Anterior communicating artery aneurysms were the most frequent in our cohort of patients; most of them (80%) were treated with coil embolization. Injury to hypothalamic structures after bleeding or/and ischemic injury may be a factor associated with a refractory evolution. Microsurgical blood clot removal[12] in this region may be beneficial in order to avoid irritation of hypothalamic perforators, but further studies are needed to confirm this hypothesis.

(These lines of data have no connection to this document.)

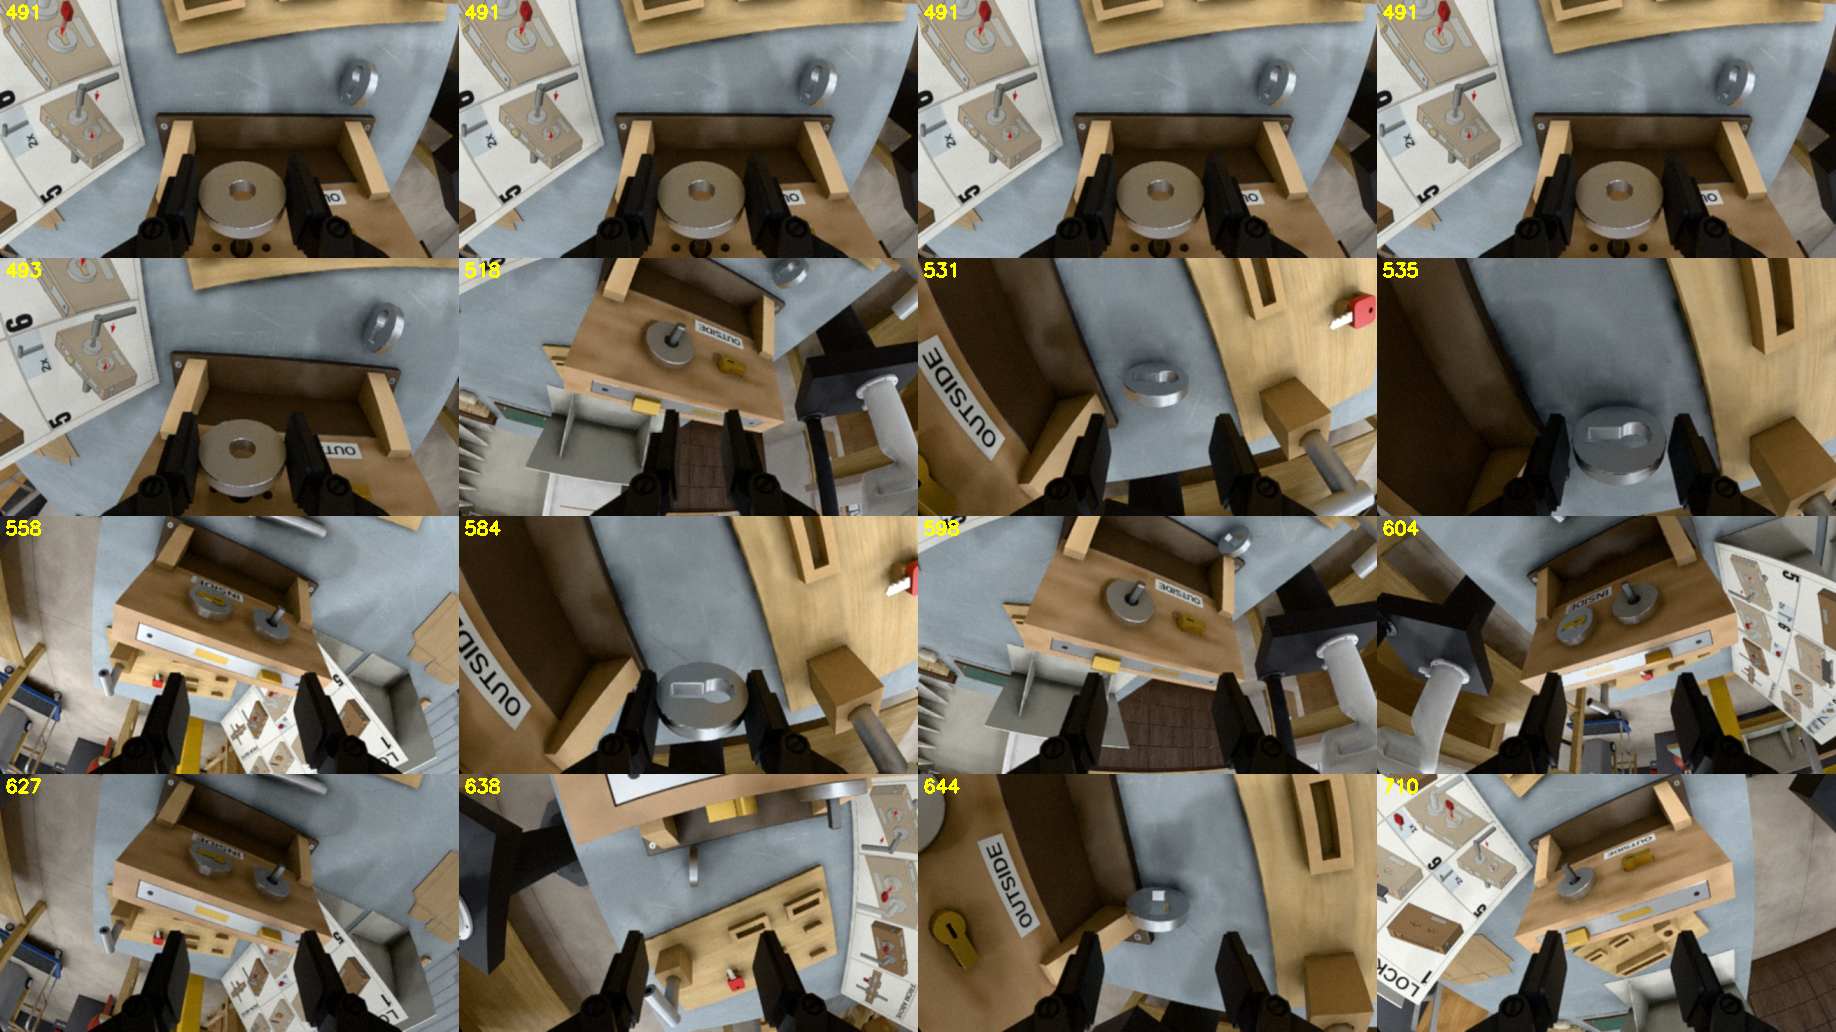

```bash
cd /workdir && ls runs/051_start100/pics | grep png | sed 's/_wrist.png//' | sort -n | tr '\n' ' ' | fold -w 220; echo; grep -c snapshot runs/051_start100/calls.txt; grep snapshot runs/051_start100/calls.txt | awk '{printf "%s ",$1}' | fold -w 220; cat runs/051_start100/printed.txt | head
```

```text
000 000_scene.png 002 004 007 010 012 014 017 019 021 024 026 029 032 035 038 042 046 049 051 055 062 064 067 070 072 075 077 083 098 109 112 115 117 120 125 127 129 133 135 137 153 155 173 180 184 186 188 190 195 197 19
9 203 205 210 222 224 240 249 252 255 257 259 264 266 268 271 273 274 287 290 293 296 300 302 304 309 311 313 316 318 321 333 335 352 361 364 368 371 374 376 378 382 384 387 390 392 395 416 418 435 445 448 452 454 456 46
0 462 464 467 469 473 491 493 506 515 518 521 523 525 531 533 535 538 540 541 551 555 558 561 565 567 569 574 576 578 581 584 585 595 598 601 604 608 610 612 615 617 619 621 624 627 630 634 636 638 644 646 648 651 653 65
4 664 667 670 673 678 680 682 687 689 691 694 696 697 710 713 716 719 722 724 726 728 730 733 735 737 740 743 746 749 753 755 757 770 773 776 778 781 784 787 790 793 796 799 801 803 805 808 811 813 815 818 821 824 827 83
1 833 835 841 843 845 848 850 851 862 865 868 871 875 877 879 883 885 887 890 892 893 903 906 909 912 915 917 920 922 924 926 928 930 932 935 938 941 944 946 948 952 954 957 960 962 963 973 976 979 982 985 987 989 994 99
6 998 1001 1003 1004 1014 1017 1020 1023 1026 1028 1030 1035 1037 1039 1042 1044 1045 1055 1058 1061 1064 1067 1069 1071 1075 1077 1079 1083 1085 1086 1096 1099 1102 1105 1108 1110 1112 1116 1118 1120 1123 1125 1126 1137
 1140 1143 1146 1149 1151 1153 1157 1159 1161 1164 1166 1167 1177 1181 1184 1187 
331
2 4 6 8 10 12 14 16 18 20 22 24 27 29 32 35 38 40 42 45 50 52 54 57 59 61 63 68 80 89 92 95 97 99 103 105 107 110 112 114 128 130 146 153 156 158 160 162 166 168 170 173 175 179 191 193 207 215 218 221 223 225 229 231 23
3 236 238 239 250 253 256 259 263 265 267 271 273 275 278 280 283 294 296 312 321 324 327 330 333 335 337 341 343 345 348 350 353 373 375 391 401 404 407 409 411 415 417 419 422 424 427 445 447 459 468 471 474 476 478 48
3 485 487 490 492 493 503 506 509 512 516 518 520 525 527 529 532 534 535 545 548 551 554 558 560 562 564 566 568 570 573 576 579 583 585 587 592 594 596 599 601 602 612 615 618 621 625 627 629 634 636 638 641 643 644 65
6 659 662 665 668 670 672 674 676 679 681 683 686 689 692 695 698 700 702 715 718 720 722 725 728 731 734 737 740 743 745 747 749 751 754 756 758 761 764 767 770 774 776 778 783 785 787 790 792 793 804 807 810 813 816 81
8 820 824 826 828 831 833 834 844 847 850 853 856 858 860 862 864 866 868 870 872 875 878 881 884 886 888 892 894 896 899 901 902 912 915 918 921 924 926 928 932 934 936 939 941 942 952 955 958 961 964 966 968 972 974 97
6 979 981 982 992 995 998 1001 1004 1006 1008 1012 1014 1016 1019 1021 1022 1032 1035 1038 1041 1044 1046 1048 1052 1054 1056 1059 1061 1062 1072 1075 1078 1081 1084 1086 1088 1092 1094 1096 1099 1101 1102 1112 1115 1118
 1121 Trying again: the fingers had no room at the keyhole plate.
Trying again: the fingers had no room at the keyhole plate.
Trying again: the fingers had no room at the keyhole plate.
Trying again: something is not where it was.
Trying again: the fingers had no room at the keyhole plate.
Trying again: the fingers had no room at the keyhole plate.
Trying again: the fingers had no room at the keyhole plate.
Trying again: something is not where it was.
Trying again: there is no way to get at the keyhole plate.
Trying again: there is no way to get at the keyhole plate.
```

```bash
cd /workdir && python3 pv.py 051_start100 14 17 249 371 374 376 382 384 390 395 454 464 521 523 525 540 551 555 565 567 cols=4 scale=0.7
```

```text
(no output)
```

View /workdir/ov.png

The relationship between the location of the aneurysm and DCI was studied by Abla et al.[24] The authors found that ruptured pericallosal aneurysms were associated with a low clot burden, but with a higher risk of DCI in comparison with other locations.
The most frequent clinical manifestation of DCI was consciousness impairment, a finding that is common in SAH patients in the intensive care unit (ICU), which may also be explained by other medical factors (fever, infections, metabolic disturbances, among others).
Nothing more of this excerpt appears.